RetroChallenge is typically done in January and July. I would expect to see them start to do stuff with it.
When it was first started in either 2003 or 2004, it was "haha, see what you can do with a 6100" which even then wasn't.... toooo much of a stretch if you put 9.1 on it and you had a G3 upgrade, maybe a lot of RAM, and possibly either a file server or a big SCSI disk installed.
Today, ten year old machines are a lot less of a stretch. For reference, in 2006 you could buy dual-core notebooks with support for "about 3.5" gigs of RAM (on the Intel i945 chipset) and SATA disks. On the desktop side of things, you're looking at really fast Pentium 4s on 915-945 chipsets with similar "about 3.5 gigs" usable RAM ceilings, plus support for even newer graphics cards via PCIe slots.
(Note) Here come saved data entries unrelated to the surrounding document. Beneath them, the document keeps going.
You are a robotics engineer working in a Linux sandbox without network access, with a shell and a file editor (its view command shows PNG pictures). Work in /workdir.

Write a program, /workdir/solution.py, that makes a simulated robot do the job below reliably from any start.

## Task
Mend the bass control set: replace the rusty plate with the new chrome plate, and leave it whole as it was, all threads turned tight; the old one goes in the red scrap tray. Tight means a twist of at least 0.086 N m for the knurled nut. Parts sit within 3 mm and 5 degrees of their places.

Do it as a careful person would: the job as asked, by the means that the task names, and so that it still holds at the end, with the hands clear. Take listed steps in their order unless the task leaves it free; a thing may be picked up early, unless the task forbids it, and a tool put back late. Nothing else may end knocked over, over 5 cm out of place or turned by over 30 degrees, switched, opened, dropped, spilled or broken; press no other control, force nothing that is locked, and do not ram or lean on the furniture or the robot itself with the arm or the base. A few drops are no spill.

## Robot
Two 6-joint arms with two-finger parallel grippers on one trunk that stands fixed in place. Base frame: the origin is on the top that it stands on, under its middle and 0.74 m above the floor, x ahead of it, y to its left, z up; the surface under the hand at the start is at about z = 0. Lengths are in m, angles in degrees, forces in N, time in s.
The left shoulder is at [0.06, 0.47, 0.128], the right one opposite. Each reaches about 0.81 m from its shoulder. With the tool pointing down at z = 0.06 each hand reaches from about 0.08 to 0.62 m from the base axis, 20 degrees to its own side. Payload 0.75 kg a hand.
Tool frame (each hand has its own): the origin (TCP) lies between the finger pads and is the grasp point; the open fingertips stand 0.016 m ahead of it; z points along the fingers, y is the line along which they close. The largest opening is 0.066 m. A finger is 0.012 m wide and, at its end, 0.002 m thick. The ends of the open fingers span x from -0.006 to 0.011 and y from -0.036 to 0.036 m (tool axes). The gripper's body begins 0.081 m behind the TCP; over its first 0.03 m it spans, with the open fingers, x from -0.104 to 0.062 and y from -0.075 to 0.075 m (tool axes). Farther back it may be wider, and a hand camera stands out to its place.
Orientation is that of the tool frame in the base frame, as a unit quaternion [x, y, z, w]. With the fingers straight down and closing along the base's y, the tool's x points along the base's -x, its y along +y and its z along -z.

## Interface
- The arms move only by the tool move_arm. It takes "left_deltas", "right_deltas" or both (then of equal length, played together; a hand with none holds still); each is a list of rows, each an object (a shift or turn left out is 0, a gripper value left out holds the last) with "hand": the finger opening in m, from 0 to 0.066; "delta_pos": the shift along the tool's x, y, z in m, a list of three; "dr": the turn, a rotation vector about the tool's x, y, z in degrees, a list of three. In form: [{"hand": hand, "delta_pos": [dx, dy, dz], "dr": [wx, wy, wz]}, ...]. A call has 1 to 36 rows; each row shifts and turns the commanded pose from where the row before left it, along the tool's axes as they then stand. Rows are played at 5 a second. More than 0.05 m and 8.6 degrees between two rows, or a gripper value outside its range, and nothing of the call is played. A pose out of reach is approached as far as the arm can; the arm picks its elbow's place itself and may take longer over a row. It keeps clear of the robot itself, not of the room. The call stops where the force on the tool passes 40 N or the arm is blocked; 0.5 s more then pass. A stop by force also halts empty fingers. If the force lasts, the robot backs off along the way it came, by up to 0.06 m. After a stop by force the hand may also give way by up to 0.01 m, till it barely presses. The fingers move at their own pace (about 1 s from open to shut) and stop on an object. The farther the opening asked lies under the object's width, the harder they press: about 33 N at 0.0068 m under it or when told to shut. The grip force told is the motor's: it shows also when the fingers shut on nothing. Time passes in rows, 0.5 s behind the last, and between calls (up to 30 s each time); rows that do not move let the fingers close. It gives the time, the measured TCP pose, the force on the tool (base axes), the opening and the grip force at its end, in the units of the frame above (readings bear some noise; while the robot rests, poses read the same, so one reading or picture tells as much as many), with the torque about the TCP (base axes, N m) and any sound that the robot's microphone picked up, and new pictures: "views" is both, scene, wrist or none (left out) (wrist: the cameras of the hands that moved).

On the Mac side of things, you won't get the most recent version of OS X on that hardware without basically hackintoshing it, but a lot of people say that 10.5 and 10.6 are still perfectly usable online. It depends on what you are doing. Except for online work, there's no reason I couldn't do my photo and video editing and all of that on a good G4 or G5 in 10.4-10.5 and contemporary apps.
"Do neat stuff" (that and, do it with computers that are now more than ten years old) is a more realistic overall idea for RC, I think. That said, it really split out and started doing its own thing pretty soon after being launched. This subforum is mainly here for vestigial reasons.